Books of the week: From The Deoliwallahs to Aparna Vaidik's history of lynching in India, our picks

  • We love stories and there is nothing like a good book that promises a couple of hours of absorption.

  • Every Sunday, we will have a succinct pick of books, across diverse genres, that have been newly made available for your reading pleasure.

  • Happy reading!

We love stories, and even in the age of Netflix-and-chill, there's nothing like a good book that promises a couple of hours of absorption — whether curled up in bed, in your favourite coffeehouse, or that long (and tiresome) commute to work. Every Sunday, we'll have a succinct pick of books, across diverse genres, that have been newly made available for your reading pleasure. Get them wherever you get your books — the friendly neighbourhood bookseller, e-retail website, chain store — and in whatever form you prefer. Happy reading!
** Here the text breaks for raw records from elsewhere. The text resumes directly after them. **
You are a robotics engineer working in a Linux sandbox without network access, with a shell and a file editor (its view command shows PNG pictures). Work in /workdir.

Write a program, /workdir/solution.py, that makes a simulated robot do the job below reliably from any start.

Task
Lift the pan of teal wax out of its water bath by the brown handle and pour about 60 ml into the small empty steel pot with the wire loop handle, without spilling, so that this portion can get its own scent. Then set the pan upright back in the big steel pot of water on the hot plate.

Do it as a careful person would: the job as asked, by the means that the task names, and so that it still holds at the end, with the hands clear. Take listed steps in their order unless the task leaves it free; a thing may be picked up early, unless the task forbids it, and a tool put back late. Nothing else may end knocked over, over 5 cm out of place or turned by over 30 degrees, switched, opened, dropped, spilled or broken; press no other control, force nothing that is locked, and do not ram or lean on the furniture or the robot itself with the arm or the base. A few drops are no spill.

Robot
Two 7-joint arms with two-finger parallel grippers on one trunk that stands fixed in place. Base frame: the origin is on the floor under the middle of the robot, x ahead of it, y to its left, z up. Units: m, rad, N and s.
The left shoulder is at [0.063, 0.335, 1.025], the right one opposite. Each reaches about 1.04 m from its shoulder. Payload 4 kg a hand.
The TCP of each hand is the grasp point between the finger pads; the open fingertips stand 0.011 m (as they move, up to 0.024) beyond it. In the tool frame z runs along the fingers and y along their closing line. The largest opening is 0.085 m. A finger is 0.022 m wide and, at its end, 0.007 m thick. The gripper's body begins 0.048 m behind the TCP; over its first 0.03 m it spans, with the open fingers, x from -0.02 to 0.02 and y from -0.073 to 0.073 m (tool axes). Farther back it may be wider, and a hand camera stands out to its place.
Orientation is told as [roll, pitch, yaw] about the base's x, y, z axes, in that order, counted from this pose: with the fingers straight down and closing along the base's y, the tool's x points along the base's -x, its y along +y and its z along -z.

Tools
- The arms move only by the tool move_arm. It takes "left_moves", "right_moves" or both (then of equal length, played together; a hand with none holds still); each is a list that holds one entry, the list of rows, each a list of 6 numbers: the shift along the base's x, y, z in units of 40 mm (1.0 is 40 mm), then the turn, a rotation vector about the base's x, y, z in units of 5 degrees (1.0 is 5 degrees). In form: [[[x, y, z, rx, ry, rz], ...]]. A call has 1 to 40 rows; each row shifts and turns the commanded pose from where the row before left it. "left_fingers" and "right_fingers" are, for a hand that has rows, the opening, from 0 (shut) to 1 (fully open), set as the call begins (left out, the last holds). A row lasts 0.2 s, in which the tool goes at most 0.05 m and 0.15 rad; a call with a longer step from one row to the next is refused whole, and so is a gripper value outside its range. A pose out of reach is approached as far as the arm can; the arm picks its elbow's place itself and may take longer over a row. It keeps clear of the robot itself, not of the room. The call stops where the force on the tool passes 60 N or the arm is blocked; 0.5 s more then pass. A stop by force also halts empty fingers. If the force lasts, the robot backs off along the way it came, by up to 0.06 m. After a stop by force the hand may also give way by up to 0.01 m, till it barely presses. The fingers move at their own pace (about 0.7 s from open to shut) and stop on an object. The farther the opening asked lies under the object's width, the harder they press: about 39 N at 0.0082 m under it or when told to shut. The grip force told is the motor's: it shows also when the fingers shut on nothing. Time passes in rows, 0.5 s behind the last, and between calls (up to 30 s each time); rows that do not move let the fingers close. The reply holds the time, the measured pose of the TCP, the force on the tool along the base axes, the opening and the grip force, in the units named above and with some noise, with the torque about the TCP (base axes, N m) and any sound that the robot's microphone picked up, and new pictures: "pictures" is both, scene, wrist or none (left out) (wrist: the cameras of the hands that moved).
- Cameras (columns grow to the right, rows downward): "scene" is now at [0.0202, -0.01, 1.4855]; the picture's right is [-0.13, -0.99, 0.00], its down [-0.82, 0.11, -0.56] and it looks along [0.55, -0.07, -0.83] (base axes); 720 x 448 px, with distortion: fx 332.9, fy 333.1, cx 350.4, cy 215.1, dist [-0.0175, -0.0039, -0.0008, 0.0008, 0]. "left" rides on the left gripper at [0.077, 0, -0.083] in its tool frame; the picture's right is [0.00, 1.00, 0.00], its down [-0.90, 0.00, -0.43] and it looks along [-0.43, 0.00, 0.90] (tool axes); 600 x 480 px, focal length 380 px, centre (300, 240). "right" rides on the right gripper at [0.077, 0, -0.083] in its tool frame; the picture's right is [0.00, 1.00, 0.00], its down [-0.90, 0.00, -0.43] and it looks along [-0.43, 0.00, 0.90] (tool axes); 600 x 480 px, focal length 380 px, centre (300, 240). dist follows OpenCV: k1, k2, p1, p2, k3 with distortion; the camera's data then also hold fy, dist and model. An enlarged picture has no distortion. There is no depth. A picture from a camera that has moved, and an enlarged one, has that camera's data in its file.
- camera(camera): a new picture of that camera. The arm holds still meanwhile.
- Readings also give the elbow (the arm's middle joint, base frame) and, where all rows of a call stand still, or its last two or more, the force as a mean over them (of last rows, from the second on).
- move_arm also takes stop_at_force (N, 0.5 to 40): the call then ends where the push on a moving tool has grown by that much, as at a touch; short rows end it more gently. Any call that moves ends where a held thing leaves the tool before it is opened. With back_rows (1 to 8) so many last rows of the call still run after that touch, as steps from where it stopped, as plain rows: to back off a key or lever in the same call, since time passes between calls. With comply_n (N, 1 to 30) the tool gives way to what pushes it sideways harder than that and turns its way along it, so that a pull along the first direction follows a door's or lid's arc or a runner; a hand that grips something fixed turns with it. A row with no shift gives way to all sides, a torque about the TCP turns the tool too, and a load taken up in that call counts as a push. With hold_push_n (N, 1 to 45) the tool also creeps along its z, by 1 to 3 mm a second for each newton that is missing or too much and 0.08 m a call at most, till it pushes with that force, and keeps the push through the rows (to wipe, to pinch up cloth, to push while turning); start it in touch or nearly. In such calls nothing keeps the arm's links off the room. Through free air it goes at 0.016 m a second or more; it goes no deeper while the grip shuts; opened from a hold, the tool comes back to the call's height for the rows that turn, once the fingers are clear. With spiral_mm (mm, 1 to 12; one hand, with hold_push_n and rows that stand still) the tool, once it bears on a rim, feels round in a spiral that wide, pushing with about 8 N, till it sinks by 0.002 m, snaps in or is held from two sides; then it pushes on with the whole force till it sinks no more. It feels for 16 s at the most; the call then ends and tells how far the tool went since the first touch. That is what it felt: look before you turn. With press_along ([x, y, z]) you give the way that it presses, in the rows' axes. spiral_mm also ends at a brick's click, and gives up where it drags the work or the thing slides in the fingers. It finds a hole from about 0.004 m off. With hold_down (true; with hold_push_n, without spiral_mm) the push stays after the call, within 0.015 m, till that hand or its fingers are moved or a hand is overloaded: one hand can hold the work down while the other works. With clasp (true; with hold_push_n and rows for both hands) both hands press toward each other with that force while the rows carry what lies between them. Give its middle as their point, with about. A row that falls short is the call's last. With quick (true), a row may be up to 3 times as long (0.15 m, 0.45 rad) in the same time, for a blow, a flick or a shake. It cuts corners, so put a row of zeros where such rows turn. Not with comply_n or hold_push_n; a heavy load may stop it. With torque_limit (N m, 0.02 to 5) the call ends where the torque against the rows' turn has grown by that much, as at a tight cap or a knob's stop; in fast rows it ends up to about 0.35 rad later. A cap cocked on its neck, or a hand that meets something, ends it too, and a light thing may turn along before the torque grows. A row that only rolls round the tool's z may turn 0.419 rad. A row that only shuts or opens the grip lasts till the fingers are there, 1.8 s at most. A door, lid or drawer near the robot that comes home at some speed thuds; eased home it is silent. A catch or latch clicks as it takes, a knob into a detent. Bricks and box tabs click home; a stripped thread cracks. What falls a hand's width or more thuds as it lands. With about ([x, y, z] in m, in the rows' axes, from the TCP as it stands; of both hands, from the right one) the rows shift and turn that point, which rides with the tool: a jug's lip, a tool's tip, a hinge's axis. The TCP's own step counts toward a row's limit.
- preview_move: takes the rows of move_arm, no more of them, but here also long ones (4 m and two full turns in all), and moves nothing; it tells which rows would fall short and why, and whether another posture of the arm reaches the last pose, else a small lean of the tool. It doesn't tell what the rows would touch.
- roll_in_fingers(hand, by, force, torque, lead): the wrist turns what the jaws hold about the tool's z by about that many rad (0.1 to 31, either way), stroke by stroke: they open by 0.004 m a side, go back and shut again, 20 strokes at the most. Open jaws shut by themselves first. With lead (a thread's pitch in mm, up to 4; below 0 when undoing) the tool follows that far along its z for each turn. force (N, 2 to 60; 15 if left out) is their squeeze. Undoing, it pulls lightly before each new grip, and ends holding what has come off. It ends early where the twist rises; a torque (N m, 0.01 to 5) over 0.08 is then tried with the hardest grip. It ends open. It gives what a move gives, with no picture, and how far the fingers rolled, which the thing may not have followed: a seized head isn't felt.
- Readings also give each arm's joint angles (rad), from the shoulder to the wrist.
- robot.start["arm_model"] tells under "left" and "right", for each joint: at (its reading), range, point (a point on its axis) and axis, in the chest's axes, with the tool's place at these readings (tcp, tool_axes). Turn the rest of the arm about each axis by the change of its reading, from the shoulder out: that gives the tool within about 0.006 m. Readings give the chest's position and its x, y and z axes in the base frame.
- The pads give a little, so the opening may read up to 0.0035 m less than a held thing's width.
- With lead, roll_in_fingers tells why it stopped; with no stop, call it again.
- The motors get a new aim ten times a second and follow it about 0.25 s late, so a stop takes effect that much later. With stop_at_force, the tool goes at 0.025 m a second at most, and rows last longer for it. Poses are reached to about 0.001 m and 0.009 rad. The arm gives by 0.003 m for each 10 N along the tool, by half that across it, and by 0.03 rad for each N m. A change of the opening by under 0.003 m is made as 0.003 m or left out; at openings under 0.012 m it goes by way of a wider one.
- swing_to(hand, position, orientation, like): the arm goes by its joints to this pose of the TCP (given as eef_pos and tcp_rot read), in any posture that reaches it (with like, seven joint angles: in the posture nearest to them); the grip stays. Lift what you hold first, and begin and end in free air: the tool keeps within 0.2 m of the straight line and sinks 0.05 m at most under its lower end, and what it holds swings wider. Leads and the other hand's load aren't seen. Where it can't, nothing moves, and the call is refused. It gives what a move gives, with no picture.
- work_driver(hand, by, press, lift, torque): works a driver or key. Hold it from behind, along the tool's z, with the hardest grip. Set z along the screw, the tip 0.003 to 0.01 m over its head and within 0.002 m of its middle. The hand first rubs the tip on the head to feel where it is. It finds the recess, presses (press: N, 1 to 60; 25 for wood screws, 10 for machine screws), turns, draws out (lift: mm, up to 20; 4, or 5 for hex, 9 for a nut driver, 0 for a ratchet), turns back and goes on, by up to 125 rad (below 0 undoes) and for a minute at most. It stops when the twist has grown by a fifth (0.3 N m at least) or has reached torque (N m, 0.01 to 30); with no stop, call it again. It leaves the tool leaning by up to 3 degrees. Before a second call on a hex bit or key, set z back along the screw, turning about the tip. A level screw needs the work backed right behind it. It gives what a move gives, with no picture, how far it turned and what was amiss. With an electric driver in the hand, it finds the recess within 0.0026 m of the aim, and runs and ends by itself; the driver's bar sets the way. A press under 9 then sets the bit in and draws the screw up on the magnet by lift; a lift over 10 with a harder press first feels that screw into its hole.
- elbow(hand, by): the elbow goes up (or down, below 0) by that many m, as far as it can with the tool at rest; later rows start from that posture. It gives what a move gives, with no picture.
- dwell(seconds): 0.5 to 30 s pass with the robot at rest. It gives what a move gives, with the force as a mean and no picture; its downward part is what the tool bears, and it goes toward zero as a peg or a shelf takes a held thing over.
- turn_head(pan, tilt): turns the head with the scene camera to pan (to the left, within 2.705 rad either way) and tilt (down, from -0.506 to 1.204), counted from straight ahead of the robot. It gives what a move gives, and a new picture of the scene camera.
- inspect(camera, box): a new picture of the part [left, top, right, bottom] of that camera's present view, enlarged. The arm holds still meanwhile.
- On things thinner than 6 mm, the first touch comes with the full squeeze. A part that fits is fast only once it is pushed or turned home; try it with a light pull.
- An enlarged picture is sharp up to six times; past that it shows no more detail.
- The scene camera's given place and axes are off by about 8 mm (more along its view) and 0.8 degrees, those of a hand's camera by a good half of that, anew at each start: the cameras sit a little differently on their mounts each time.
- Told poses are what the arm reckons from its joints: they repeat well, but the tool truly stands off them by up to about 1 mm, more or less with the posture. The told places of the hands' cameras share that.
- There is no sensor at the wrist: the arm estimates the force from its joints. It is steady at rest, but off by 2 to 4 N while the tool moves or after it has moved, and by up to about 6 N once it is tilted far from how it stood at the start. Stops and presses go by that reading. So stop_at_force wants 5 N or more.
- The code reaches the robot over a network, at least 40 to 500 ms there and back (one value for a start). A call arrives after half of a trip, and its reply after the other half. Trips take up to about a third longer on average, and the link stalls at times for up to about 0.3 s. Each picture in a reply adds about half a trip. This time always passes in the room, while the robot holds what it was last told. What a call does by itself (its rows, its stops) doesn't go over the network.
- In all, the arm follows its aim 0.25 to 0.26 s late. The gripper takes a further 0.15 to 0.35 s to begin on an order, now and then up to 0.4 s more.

For more of our weekly book recommendations, click here.


 Books of the week: From The Deoliwallahs to Aparna Vaidiks history of lynching in India, our picks


Chats with the Dead
By Shehan Karunatilaka
Penguin Random House India | Rs 599 | 400 pages

Award-winning Sri Lankan author Shehan Karunatilaka’s second book follows the ghost of war photographer Maali Almeida, who must solve his own murder. Set in 1989 amid the civil war, the mystery is a dark comedy that takes readers through the afterlife and the different beings hanging around there; the living, who are too caught up in their issues; the war memories that keep coming back to Maali; and a final twist about his killer.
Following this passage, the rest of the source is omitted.